September 28th, 2005 at 22:09
(2) Dann sind wir uns einig. Es ist leider so, dass die Linke den Themen Migration & Asyl vielfach ausgewichen ist oder bloss rein defensiv argumentiert hat und so das Feld rechten Hasspredigern überlassen hat, welche ihre „Argumente“ wohlfein verpackt als Rechtschaffenheit verkaufen konnten. Wenn wir die Abstimmung gegen das Asylgesetz gewinnen wollen, müssen wir auf diesem Feld Definitionsmacht (zurück)gewinnen.

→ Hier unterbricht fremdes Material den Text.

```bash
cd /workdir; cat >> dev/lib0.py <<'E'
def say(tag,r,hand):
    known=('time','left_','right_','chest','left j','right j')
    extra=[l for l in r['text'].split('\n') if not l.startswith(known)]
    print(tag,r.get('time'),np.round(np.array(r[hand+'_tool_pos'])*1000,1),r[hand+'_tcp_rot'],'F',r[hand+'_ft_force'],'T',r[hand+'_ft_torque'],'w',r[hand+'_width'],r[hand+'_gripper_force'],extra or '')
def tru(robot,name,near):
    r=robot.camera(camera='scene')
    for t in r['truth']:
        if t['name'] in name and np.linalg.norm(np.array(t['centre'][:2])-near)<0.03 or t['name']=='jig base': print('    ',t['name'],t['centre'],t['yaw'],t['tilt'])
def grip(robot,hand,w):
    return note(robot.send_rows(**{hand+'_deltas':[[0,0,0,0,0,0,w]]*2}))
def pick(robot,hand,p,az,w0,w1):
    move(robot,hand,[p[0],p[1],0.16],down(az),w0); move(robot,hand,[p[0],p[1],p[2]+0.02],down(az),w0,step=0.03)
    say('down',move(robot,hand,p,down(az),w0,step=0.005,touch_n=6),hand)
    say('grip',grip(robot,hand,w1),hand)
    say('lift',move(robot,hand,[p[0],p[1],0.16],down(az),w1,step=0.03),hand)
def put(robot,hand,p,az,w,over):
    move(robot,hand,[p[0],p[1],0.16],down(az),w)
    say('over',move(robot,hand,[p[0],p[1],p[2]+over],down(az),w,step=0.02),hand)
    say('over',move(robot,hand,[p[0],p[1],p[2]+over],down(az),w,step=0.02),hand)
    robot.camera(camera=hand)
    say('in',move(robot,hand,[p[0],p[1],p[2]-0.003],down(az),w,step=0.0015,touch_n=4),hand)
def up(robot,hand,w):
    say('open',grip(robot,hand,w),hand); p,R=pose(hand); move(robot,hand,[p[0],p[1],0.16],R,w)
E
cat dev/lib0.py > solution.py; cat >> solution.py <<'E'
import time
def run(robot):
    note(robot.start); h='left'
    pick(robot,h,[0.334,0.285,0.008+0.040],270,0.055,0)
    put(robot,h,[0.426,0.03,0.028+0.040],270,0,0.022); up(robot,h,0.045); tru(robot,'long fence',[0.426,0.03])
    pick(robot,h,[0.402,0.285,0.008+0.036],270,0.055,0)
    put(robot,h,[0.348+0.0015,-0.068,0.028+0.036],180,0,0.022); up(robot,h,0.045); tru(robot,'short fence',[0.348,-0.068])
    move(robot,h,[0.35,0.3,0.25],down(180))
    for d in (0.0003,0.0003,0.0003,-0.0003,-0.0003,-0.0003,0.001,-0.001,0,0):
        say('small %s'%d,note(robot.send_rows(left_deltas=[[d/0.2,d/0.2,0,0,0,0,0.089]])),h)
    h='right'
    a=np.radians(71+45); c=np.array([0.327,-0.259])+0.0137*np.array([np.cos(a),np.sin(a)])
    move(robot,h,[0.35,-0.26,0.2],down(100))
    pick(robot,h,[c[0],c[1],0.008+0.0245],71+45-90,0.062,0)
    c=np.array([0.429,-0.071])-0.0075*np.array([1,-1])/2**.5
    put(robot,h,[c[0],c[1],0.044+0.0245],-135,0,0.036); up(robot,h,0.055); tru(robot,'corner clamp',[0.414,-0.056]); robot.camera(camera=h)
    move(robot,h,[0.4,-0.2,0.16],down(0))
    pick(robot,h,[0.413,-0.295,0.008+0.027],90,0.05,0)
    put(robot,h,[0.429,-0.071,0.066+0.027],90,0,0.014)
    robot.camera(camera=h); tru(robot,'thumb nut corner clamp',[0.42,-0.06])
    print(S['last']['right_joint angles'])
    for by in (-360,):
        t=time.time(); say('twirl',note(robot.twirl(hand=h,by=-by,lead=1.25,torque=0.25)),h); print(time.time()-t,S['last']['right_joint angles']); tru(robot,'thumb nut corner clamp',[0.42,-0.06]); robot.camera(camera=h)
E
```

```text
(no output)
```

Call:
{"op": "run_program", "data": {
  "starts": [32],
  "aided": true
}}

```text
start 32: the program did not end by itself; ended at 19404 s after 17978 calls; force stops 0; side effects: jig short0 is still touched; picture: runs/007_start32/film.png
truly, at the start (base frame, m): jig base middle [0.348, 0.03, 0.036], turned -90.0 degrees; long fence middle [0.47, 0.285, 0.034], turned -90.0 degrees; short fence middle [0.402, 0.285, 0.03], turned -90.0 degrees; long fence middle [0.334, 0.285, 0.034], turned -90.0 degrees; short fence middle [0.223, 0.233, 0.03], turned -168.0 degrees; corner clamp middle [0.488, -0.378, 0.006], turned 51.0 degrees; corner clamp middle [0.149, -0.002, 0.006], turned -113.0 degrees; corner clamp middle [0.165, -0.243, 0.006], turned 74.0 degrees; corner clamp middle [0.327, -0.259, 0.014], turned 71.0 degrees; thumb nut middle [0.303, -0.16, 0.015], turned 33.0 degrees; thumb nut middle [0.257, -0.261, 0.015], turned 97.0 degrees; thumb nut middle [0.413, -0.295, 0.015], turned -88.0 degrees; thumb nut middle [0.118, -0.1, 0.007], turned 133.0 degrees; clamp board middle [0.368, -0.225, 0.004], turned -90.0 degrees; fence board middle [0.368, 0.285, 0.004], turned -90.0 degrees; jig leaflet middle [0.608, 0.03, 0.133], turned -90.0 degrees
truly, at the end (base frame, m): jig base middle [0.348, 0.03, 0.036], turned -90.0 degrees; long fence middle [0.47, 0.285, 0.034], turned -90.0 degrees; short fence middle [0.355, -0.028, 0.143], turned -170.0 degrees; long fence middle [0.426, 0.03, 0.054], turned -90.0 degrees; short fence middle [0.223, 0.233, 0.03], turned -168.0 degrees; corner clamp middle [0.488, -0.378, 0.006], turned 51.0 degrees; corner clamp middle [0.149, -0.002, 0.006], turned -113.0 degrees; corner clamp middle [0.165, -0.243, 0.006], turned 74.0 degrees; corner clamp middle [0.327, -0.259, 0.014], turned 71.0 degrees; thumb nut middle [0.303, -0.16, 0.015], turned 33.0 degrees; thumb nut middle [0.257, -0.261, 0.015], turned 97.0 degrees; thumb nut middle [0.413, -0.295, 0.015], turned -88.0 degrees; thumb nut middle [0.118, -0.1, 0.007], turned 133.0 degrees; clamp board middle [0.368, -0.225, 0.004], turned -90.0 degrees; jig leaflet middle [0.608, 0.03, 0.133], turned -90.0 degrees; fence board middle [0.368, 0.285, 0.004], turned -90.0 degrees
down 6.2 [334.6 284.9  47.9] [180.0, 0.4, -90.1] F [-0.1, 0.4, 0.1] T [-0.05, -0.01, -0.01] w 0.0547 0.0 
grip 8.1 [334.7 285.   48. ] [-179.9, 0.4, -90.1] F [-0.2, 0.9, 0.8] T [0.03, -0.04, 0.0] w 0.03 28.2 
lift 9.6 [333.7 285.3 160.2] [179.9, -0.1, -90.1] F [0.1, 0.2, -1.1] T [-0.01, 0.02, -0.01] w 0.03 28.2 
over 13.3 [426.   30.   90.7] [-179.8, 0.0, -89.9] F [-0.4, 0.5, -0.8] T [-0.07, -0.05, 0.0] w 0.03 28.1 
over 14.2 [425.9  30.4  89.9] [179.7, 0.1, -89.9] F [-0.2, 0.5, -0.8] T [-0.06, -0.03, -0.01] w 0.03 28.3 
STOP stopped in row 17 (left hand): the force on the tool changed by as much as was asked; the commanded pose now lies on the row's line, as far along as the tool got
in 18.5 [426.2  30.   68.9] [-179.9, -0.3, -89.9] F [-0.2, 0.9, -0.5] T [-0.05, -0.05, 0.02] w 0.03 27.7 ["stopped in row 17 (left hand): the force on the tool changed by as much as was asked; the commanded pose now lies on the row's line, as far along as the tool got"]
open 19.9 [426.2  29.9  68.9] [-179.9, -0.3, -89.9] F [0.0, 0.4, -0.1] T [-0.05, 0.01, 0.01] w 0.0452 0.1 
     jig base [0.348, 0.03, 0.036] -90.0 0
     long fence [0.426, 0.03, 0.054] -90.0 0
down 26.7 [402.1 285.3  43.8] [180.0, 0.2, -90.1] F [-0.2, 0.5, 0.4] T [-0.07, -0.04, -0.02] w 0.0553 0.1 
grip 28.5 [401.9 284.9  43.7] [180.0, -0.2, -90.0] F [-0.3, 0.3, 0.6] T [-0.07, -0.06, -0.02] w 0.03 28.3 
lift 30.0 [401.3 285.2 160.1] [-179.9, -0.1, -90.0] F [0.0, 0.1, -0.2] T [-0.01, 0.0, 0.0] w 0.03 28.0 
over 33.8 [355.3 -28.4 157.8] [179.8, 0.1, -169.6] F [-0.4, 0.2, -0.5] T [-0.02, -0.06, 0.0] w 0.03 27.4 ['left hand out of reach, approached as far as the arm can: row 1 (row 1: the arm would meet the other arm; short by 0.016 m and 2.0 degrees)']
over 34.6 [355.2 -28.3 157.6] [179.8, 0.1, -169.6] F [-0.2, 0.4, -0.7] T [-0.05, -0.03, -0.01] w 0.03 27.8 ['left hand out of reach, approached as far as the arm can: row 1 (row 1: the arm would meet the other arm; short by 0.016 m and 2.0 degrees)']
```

(3) Sorry erstmal, das mit dem Boomerang steht natürlich nicht in deinen Worten. Es ist nur ein Argument, das ab und zu auftaucht – und ich hatte beim Lesen deines Beitrags jemanden vor dem geistigen Auge, der oder die so argumentieren könnte. Aber ich kenne dich ja nicht und daher sollte ich vorsichtiger sein und nur auf das antworten, was du auch geschrieben hast. – Ich bin etwas optimistischer, vielleicht zweckoptimistischer: ohne Selbstüberschätzung kann mensch gar nicht die Energie für ausserordentliche Leistungen aufbringen 🙂 Nein, im Ernst, ich glaube, es ist einfacher eine Vorlage zu bodigen als eine zu verteidigen. Wir müssen bloss aufzeigen, dass das völlig falsche Rezepte sind, die (a) gar nicht das bewirken, was sich die Rechte davon erhofft, und (b) sinnlos grausam sind, gerade auch für diejenigen, die geschützt werden sollten. Das ist bei einer dermassen überspannten Vorlage durchaus realistisch. Bei anderen Vorlagen, wo die Rechte alle Relationen verloren hat wie z.B. bei Avanti, der AHV-Revision oder dem Steuerpaket ist das ja auch gelungen.
September 28th, 2005 at 23:53
Liebe Esther! Ich freue mich über deinen Zweckoptimismus. Ich selber teile ihn nicht und habe dennoch Energie. Es ist der stete Tropfen, der den Stein höhlt, weil die Schweiz einfach so funktioniert.
Deshalb habe ich in 3. auch keinen Zweifel daran gelassen, dass wir das Referendum ergreifen werden. Es ist unser Job.
Und hätte es nicht immer zweckoptimistische Leute und solche, die einen Job für die Gerechtigkeit machen wollen, gegeben, hätten wir noch nicht einmal das Frauenstimmrecht.